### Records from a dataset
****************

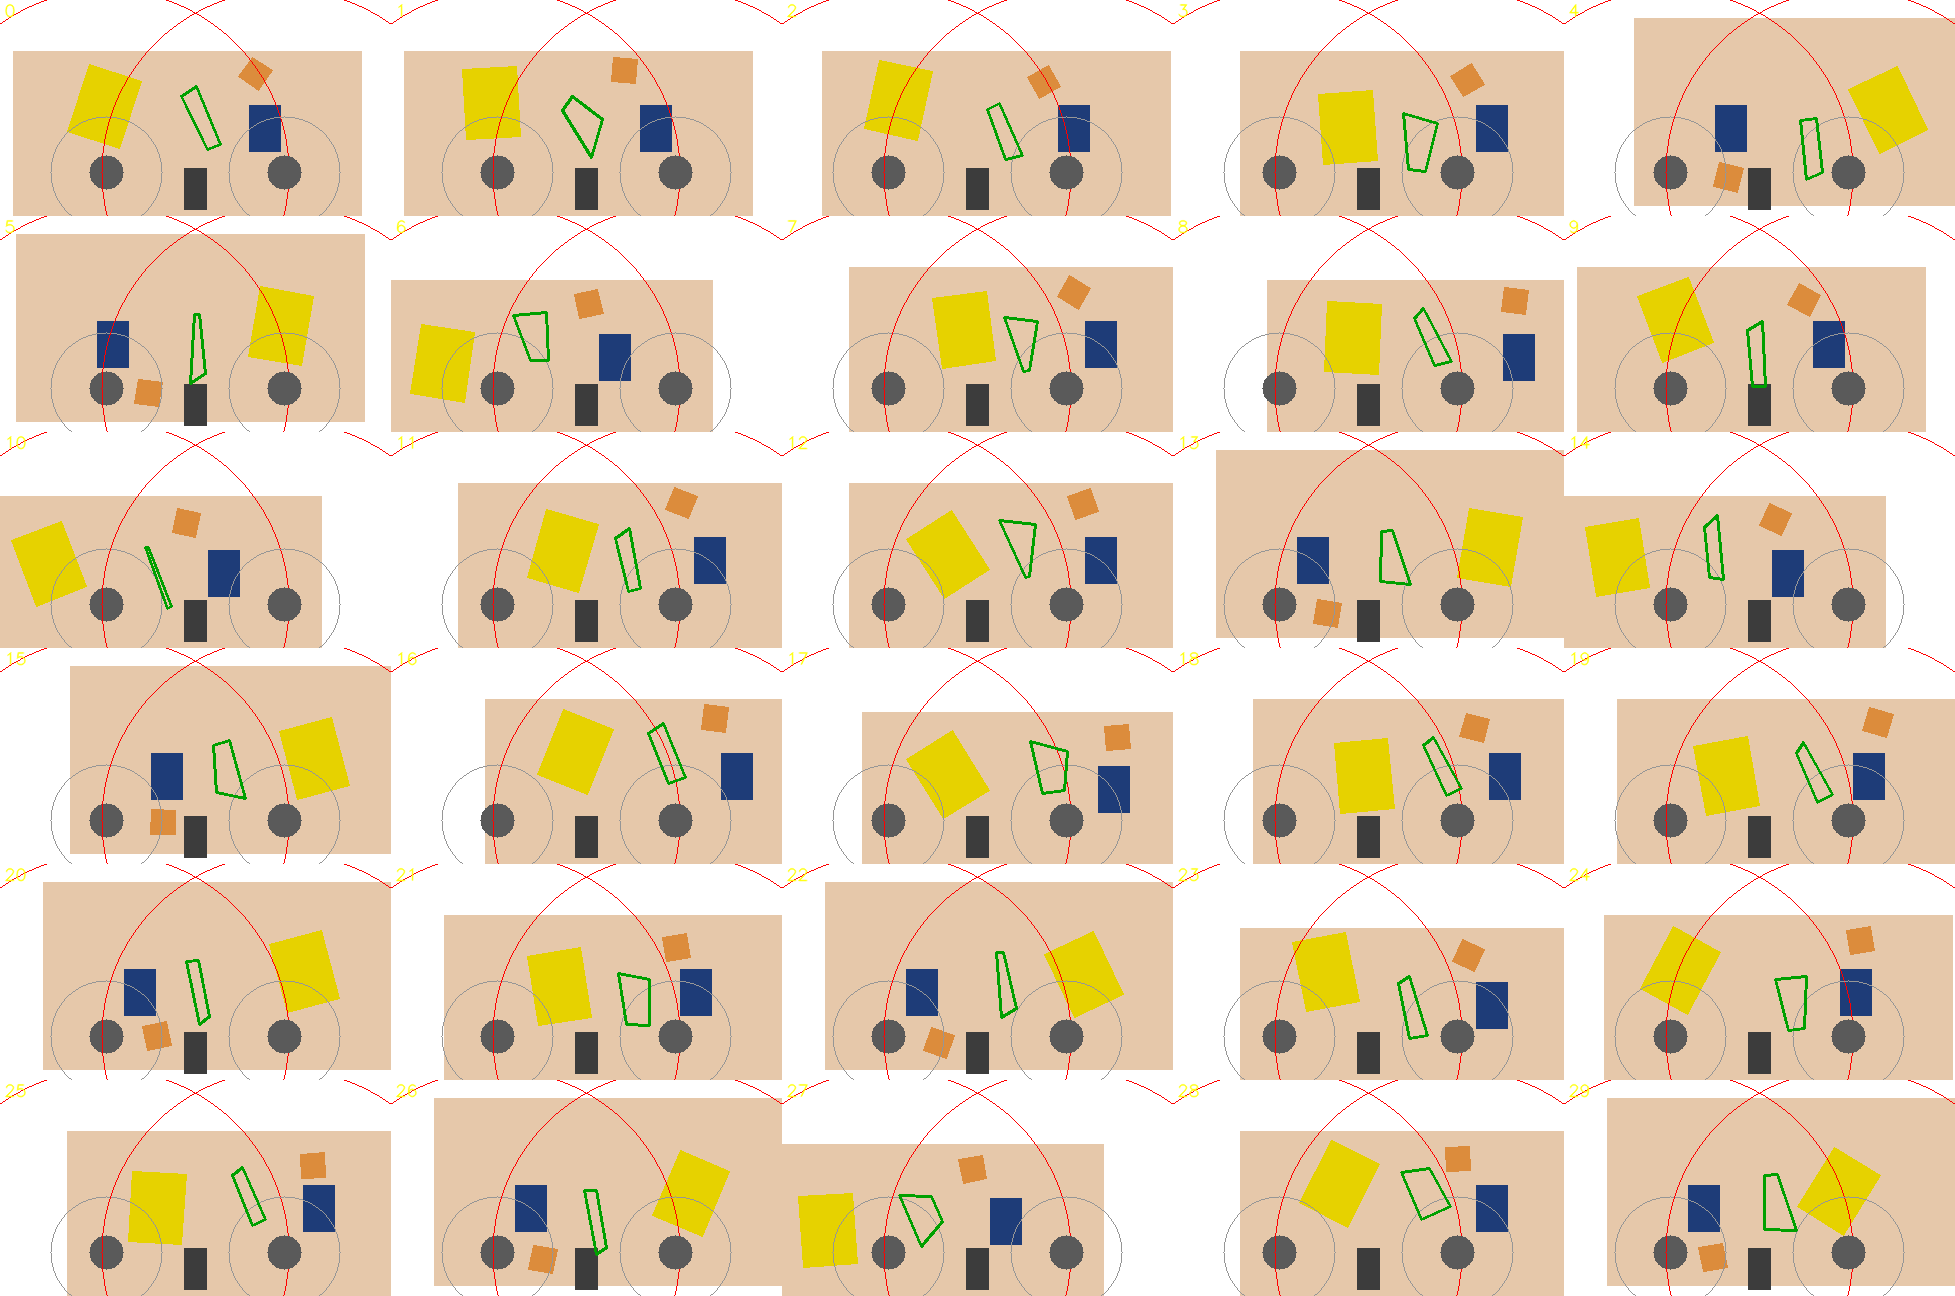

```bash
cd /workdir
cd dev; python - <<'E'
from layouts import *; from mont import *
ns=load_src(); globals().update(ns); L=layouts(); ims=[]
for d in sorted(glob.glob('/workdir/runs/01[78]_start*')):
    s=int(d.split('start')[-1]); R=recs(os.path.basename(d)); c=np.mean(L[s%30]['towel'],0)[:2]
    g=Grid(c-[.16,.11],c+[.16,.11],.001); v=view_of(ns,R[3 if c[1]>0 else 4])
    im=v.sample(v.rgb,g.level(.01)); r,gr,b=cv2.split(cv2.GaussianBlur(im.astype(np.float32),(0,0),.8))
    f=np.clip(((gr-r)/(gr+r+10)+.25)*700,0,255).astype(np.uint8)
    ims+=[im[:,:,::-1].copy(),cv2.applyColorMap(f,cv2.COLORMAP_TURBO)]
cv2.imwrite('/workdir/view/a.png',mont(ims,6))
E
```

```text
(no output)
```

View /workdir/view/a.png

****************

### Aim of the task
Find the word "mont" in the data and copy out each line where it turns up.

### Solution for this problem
from layouts import *; from mont import *
cv2.imwrite('/workdir/view/a.png',mont(ims,6))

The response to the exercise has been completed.